En 1970 el psicoterapeuta austriaco Víctor Frankl, fundador de la logoterapia, afirmaba esto al hablar de la voluntad de sentido. Frankl consideraba a la voluntad de sentido como la forma de percepción que impregna a cada hombre y que, cuando se hace conciente, le permite encontrar un propósito para cumplir más allá de sí mismo, en el encuentro con otro.
Ese propósito justifica y da significado a la existencia. Cada hombre, decía Frankl, debe encontrar el sentido de su vida porque solamente sobrevivir, insistía, no es el máximo valor.
Vivimos en una época y en una sociedad en las que, cada vez más, y en muchos aspectos, “solamente sobrevivir” parece haberse convertido en el único valor. Y no sólo en términos económicos, ser pobre no es único requisito para ser sobreviviente o para no ver otro horizonte que la supervivencia.
La pregunta que urge responder en un mundo que se hunde cada día en un pronunciado, inquietante y trágico vacío existencial es la pregunta por los valores que dan sentido a nuestra vida, a la de cada uno en particular.
Pocas veces la palabra valores ha de haber sido pronunciada tantas veces como en estos últimos tiempos.
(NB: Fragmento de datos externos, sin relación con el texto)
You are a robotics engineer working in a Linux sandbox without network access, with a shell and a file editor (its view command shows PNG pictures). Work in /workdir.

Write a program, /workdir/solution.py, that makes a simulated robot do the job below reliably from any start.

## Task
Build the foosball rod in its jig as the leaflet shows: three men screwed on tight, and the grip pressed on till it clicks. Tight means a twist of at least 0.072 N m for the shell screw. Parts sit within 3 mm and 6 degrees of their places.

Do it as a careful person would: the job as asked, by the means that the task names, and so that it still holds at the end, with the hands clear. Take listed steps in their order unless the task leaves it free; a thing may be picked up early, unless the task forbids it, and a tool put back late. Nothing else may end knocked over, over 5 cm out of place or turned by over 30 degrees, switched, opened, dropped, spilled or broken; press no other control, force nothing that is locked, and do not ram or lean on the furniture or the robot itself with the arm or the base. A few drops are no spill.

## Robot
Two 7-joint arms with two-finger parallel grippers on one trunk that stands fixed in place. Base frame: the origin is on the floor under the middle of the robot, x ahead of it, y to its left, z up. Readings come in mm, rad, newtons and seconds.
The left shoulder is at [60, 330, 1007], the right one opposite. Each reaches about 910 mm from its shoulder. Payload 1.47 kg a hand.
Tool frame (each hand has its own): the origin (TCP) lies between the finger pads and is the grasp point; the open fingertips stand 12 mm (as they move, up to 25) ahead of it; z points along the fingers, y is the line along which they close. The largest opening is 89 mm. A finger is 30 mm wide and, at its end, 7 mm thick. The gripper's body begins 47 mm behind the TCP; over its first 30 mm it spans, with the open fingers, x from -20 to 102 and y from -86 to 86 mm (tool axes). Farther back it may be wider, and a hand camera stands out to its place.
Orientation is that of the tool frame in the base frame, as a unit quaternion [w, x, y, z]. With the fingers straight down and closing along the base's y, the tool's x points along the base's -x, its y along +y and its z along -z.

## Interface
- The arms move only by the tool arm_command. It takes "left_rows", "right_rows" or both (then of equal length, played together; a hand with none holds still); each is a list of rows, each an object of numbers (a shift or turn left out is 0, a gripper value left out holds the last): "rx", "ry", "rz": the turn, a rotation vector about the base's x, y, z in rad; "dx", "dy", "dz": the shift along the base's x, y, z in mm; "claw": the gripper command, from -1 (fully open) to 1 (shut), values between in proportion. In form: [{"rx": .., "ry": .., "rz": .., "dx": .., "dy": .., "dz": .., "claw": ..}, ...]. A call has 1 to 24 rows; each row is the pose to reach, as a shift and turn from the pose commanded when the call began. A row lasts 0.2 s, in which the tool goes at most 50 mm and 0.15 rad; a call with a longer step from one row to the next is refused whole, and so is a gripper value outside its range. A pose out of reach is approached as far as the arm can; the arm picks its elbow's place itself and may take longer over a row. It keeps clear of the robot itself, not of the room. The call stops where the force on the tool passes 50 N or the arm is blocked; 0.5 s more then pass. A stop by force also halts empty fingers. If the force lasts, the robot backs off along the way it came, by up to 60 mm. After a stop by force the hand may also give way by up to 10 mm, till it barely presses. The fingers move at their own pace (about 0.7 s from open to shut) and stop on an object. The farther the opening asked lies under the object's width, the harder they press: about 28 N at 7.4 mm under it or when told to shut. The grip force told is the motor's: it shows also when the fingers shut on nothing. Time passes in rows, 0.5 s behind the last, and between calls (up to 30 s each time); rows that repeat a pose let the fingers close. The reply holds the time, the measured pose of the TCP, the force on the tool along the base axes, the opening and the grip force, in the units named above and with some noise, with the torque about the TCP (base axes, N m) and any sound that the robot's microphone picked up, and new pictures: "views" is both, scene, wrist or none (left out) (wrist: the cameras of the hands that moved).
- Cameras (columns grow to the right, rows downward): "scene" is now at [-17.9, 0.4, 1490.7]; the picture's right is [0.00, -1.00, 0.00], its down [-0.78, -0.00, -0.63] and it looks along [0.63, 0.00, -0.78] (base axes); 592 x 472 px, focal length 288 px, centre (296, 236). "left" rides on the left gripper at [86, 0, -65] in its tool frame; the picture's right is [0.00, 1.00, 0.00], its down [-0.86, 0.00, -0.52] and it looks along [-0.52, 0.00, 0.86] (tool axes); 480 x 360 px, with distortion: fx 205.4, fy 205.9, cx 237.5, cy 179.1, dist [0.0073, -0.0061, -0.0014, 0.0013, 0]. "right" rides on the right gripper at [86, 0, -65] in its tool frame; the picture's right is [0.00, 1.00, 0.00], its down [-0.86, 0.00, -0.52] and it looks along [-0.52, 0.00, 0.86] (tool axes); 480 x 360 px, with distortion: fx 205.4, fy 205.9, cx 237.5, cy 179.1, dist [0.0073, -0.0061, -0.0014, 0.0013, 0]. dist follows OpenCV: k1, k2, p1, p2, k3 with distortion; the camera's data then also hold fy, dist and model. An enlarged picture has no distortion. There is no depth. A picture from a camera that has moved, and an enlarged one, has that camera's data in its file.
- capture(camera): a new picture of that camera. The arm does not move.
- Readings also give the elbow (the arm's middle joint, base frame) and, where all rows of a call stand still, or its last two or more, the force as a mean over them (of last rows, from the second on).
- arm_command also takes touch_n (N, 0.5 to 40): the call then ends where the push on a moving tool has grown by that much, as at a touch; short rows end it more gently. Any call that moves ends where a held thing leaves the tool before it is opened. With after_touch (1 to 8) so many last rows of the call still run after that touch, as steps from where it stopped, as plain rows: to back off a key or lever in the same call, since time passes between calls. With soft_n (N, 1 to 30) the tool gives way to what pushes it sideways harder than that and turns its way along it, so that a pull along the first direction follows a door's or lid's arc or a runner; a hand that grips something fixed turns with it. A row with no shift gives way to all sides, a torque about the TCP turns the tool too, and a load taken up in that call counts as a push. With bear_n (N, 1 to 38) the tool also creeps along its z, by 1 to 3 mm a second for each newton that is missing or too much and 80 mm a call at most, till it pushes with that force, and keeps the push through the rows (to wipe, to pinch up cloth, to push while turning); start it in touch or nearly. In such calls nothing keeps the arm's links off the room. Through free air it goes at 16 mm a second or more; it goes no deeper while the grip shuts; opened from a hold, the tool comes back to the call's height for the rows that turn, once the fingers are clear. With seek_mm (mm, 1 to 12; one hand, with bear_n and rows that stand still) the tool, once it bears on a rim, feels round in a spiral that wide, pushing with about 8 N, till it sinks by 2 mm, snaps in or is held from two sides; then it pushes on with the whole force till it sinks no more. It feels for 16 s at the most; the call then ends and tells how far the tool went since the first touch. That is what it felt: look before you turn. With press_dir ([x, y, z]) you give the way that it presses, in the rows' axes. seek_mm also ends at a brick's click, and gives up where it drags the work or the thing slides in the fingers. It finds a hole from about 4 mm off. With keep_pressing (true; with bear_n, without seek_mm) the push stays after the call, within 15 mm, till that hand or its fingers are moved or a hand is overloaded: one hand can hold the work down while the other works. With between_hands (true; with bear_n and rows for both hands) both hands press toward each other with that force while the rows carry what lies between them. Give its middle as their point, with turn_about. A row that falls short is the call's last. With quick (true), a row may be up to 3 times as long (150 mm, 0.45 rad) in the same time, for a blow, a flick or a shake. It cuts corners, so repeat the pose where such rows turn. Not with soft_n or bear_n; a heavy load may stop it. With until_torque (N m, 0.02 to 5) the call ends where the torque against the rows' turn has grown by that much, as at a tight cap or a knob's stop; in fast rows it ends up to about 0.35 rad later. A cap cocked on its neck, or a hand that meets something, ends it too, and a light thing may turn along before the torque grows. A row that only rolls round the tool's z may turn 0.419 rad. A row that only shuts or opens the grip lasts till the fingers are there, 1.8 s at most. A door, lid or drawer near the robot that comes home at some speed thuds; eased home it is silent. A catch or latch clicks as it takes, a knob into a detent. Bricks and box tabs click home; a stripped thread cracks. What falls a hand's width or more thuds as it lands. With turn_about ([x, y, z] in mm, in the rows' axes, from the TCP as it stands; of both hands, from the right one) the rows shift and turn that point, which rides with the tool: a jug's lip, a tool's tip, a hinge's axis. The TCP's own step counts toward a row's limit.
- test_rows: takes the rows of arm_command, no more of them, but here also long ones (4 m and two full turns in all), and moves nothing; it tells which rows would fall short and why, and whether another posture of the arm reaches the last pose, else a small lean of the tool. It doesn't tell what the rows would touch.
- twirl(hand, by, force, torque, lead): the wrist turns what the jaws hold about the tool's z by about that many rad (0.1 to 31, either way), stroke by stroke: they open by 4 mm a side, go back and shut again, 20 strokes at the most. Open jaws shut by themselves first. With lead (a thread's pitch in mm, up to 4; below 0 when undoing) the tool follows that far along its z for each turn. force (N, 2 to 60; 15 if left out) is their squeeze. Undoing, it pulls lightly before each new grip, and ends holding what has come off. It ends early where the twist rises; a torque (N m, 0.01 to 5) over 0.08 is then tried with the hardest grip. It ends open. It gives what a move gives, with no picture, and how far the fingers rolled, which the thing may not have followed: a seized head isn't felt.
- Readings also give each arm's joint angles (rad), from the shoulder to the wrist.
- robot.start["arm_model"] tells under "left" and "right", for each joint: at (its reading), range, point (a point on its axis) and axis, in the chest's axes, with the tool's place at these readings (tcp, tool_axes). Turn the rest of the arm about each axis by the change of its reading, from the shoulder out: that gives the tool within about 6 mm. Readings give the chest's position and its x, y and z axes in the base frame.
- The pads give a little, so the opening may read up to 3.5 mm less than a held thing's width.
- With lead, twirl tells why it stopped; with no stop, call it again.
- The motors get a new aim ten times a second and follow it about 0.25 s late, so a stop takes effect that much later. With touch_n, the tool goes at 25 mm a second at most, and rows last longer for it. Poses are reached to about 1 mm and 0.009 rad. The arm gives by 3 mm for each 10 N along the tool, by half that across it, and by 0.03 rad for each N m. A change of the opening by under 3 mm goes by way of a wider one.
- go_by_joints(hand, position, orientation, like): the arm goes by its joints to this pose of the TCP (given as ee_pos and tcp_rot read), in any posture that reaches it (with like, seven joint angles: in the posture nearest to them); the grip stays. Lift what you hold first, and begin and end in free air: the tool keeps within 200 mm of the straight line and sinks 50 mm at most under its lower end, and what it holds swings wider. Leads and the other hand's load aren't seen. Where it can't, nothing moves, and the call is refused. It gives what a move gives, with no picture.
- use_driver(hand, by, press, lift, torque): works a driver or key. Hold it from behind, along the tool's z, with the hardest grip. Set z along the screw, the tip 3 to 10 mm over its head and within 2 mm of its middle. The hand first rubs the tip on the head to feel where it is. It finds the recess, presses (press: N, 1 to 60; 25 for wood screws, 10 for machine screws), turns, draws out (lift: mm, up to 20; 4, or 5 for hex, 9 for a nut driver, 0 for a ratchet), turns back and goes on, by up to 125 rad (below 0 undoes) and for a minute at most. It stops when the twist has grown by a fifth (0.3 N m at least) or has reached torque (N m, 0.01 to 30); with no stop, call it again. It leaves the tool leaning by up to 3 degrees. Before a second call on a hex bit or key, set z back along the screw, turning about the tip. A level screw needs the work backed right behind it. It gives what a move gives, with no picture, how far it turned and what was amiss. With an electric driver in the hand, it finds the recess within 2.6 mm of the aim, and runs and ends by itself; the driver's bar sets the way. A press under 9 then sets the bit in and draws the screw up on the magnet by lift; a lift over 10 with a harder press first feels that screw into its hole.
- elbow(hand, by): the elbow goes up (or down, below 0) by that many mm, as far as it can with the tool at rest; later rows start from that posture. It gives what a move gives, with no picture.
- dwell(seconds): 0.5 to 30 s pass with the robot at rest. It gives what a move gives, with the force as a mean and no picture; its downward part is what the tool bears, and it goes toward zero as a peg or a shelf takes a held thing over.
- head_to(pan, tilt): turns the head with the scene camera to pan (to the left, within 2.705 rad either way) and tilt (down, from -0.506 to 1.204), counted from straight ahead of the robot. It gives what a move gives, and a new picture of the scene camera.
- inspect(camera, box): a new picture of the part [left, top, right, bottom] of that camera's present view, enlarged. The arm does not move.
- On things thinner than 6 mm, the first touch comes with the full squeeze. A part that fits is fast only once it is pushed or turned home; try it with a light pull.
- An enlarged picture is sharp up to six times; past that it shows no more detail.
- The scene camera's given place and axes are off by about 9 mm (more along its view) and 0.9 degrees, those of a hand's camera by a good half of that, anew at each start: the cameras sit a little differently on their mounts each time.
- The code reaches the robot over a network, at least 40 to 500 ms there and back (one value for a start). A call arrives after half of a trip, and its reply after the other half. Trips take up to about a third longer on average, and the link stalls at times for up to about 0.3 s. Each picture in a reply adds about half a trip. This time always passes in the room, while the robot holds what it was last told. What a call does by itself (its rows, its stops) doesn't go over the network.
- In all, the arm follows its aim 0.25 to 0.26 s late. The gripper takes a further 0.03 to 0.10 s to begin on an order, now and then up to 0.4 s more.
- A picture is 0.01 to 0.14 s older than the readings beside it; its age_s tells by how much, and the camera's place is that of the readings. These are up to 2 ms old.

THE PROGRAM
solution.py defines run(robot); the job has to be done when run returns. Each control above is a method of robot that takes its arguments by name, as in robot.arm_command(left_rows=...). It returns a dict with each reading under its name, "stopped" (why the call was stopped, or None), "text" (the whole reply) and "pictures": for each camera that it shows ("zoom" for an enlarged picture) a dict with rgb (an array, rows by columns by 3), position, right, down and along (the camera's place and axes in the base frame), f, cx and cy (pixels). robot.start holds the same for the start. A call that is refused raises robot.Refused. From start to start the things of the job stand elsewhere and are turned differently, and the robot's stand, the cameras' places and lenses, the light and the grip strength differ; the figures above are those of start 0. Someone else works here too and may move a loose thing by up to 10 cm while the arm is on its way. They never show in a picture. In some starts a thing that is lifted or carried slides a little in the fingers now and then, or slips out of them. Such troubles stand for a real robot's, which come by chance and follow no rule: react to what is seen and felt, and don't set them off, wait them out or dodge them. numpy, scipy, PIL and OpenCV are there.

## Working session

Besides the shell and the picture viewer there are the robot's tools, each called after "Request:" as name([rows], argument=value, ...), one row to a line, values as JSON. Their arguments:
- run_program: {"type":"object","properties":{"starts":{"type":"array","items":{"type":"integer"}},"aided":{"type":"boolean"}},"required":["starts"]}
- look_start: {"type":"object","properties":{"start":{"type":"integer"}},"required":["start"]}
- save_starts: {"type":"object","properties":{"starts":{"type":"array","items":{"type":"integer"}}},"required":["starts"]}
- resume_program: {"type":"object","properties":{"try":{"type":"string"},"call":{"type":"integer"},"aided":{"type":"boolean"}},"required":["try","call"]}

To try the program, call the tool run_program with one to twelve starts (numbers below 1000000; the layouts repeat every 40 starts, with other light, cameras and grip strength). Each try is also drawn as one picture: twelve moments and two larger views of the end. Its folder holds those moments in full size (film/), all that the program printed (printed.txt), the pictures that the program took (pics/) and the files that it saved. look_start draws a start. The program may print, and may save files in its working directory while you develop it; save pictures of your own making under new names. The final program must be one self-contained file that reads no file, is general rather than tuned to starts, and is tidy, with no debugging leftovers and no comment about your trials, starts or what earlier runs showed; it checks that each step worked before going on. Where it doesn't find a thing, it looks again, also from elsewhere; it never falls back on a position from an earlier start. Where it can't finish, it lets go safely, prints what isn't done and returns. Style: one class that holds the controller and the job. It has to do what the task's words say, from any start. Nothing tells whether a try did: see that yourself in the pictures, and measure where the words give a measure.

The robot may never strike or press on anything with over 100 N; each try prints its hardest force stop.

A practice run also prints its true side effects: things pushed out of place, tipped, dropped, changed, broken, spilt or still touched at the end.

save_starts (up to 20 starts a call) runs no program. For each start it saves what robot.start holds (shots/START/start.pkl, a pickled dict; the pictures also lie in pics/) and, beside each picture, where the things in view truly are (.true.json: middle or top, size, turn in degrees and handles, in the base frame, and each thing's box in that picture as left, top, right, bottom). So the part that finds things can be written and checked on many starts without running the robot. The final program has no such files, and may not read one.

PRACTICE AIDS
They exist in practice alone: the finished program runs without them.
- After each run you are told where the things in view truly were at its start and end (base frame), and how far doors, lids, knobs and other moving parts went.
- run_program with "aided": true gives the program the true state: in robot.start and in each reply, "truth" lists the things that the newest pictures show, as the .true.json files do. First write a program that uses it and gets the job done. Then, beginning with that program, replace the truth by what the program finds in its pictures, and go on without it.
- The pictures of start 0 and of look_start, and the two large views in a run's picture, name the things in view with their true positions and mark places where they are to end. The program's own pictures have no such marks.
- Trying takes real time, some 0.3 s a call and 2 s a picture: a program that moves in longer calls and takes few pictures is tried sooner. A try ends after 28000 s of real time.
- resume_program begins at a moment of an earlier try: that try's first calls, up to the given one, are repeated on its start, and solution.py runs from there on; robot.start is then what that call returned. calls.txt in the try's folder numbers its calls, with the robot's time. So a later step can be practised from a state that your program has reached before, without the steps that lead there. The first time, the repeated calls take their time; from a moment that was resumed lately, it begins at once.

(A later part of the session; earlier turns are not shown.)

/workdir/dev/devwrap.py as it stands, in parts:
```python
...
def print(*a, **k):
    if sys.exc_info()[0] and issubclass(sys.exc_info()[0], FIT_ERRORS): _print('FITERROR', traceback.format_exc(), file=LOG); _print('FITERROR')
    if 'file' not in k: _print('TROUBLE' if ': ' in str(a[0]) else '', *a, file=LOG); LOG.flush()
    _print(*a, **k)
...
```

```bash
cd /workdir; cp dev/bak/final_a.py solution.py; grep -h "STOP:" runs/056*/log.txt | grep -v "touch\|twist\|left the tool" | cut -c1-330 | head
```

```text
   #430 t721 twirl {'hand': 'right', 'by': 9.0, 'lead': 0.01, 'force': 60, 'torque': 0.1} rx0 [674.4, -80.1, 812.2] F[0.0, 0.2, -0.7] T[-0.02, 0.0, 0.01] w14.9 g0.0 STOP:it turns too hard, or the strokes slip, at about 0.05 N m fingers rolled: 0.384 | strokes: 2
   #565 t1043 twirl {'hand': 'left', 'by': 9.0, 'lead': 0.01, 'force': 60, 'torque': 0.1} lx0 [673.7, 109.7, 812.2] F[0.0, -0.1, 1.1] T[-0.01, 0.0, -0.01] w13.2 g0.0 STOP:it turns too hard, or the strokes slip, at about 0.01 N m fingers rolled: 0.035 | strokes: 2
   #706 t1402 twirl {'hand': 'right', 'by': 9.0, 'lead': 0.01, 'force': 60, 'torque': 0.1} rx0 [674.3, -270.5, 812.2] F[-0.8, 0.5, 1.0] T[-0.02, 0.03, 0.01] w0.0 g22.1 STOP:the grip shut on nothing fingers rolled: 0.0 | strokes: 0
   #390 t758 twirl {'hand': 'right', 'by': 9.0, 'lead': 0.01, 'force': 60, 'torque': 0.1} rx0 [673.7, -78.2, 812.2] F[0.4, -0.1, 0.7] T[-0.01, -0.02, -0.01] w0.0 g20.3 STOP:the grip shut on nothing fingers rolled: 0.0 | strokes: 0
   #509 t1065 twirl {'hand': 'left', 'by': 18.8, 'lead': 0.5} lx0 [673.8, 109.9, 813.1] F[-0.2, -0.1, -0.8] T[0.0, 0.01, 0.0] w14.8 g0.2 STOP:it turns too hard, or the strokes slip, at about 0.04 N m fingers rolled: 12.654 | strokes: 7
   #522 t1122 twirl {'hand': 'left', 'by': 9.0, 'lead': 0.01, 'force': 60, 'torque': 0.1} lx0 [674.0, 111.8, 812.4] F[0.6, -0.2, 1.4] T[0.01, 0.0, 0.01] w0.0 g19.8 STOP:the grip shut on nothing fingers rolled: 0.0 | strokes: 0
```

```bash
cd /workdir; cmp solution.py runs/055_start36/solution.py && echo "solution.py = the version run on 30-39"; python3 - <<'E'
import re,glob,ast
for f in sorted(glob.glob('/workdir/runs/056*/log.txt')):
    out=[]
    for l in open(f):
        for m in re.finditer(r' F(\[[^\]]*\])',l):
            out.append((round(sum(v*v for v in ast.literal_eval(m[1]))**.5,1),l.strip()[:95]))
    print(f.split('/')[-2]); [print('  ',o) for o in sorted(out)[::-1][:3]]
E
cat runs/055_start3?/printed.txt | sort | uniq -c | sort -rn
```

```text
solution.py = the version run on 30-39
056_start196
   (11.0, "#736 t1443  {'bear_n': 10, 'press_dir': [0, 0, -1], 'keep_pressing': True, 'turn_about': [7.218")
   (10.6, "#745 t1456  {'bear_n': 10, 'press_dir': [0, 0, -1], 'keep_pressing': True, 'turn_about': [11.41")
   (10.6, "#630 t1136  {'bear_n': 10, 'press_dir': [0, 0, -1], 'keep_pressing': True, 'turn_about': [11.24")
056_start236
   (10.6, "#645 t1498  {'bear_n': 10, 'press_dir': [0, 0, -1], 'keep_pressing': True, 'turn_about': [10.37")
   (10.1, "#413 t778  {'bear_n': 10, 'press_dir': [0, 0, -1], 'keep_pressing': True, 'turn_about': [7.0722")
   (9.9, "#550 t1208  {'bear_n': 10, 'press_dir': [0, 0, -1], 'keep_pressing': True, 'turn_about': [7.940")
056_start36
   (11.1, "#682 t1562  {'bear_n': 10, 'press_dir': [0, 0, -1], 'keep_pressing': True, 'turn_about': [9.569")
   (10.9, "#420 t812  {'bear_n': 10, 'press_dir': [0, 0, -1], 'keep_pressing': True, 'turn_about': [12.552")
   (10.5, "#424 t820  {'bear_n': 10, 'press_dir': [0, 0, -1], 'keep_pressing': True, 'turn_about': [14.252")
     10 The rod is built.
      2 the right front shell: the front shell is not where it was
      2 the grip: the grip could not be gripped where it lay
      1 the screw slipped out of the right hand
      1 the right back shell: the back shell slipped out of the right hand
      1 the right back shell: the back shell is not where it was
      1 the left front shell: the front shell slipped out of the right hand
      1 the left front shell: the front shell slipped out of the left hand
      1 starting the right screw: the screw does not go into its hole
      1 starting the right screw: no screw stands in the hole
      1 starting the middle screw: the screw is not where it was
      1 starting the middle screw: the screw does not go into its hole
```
Esto es motivado por tragedias cercanas, como la de Carmen de Patagones, en donde un adolescente se convierte en asesino serial matando a varios de sus compañeros de colegio, o la de Cromagnon, donde casi doscientas personas mueren en un salón de baile gracias a un cóctel siniestro que combinó la corrupción privada y oficial, la negligencia criminal de un jefe de gobierno y su gabinete y la irresponsabilidad sin excusas de un grupo de rock cegado por la fama y la ambición.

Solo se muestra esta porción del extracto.